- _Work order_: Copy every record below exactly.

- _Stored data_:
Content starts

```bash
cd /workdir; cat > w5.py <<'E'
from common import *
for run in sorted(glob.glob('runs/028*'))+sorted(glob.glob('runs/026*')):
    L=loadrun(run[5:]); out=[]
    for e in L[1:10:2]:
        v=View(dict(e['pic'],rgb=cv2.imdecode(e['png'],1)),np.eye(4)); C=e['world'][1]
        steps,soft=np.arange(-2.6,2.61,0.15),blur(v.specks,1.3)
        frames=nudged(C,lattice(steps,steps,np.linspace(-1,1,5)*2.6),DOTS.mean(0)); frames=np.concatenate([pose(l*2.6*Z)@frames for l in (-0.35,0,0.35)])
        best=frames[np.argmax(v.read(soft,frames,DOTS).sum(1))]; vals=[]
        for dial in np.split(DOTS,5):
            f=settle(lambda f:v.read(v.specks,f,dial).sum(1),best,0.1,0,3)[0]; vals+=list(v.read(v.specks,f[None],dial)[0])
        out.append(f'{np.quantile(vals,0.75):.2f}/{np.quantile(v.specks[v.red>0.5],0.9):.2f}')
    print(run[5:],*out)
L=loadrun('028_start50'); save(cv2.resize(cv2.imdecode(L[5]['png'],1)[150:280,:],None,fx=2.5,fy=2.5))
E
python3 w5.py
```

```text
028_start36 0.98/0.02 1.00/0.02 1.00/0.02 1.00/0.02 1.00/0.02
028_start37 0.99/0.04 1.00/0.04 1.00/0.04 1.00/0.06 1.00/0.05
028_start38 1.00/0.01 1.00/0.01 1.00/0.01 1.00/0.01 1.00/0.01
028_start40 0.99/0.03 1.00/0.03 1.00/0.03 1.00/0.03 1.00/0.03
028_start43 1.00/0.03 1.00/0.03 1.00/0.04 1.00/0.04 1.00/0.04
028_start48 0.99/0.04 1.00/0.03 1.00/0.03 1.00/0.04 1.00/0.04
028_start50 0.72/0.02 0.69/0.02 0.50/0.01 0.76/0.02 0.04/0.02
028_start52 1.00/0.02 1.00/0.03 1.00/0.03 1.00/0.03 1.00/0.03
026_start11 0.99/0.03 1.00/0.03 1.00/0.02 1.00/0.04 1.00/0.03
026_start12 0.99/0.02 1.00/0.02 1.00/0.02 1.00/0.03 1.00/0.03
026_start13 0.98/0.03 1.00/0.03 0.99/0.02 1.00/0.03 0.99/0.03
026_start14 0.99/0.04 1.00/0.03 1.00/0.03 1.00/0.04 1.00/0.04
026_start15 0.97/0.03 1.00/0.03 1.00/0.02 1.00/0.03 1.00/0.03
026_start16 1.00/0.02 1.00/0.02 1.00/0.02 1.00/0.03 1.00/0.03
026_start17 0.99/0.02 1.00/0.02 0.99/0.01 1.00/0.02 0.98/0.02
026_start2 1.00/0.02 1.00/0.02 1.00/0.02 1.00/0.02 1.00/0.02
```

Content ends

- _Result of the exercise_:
```bash
cd /workdir; cat > w5.py <<'E'
from common import *
for run in sorted(glob.glob('runs/028*'))+sorted(glob.glob('runs/026*')):
    L=loadrun(run[5:]); out=[]
    for e in L[1:10:2]:
        v=View(dict(e['pic'],rgb=cv2.imdecode(e['png'],1)),np.eye(4)); C=e['world'][1]
        steps,soft=np.arange(-2.6,2.61,0.15),blur(v.specks,1.3)
        frames=nudged(C,lattice(steps,steps,np.linspace(-1,1,5)*2.6),DOTS.mean(0)); frames=np.concatenate([pose(l*2.6*Z)@frames for l in (-0.35,0,0.35)])
        best=frames[np.argmax(v.read(soft,frames,DOTS).sum(1))]; vals=[]
        for dial in np.split(DOTS,5):
            f=settle(lambda f:v.read(v.specks,f,dial).sum(1),best,0.1,0,3)[0]; vals+=list(v.read(v.specks,f[None],dial)[0])
        out.append(f'{np.quantile(vals,0.75):.2f}/{np.quantile(v.specks[v.red>0.5],0.9):.2f}')
    print(run[5:],*out)
L=loadrun('028_start50'); save(cv2.resize(cv2.imdecode(L[5]['png'],1)[150:280,:],None,fx=2.5,fy=2.5))
E
python3 w5.py
```

```text
028_start36 0.98/0.02 1.00/0.02 1.00/0.02 1.00/0.02 1.00/0.02
028_start37 0.99/0.04 1.00/0.04 1.00/0.04 1.00/0.06 1.00/0.05
028_start38 1.00/0.01 1.00/0.01 1.00/0.01 1.00/0.01 1.00/0.01
028_start40 0.99/0.03 1.00/0.03 1.00/0.03 1.00/0.03 1.00/0.03
028_start43 1.00/0.03 1.00/0.03 1.00/0.04 1.00/0.04 1.00/0.04
028_start48 0.99/0.04 1.00/0.03 1.00/0.03 1.00/0.04 1.00/0.04
028_start50 0.72/0.02 0.69/0.02 0.50/0.01 0.76/0.02 0.04/0.02
028_start52 1.00/0.02 1.00/0.03 1.00/0.03 1.00/0.03 1.00/0.03
026_start11 0.99/0.03 1.00/0.03 1.00/0.02 1.00/0.04 1.00/0.03
026_start12 0.99/0.02 1.00/0.02 1.00/0.02 1.00/0.03 1.00/0.03
026_start13 0.98/0.03 1.00/0.03 0.99/0.02 1.00/0.03 0.99/0.03
026_start14 0.99/0.04 1.00/0.03 1.00/0.03 1.00/0.04 1.00/0.04
026_start15 0.97/0.03 1.00/0.03 1.00/0.02 1.00/0.03 1.00/0.03
026_start16 1.00/0.02 1.00/0.02 1.00/0.02 1.00/0.03 1.00/0.03
026_start17 0.99/0.02 1.00/0.02 0.99/0.01 1.00/0.02 0.98/0.02
026_start2 1.00/0.02 1.00/0.02 1.00/0.02 1.00/0.02 1.00/0.02
```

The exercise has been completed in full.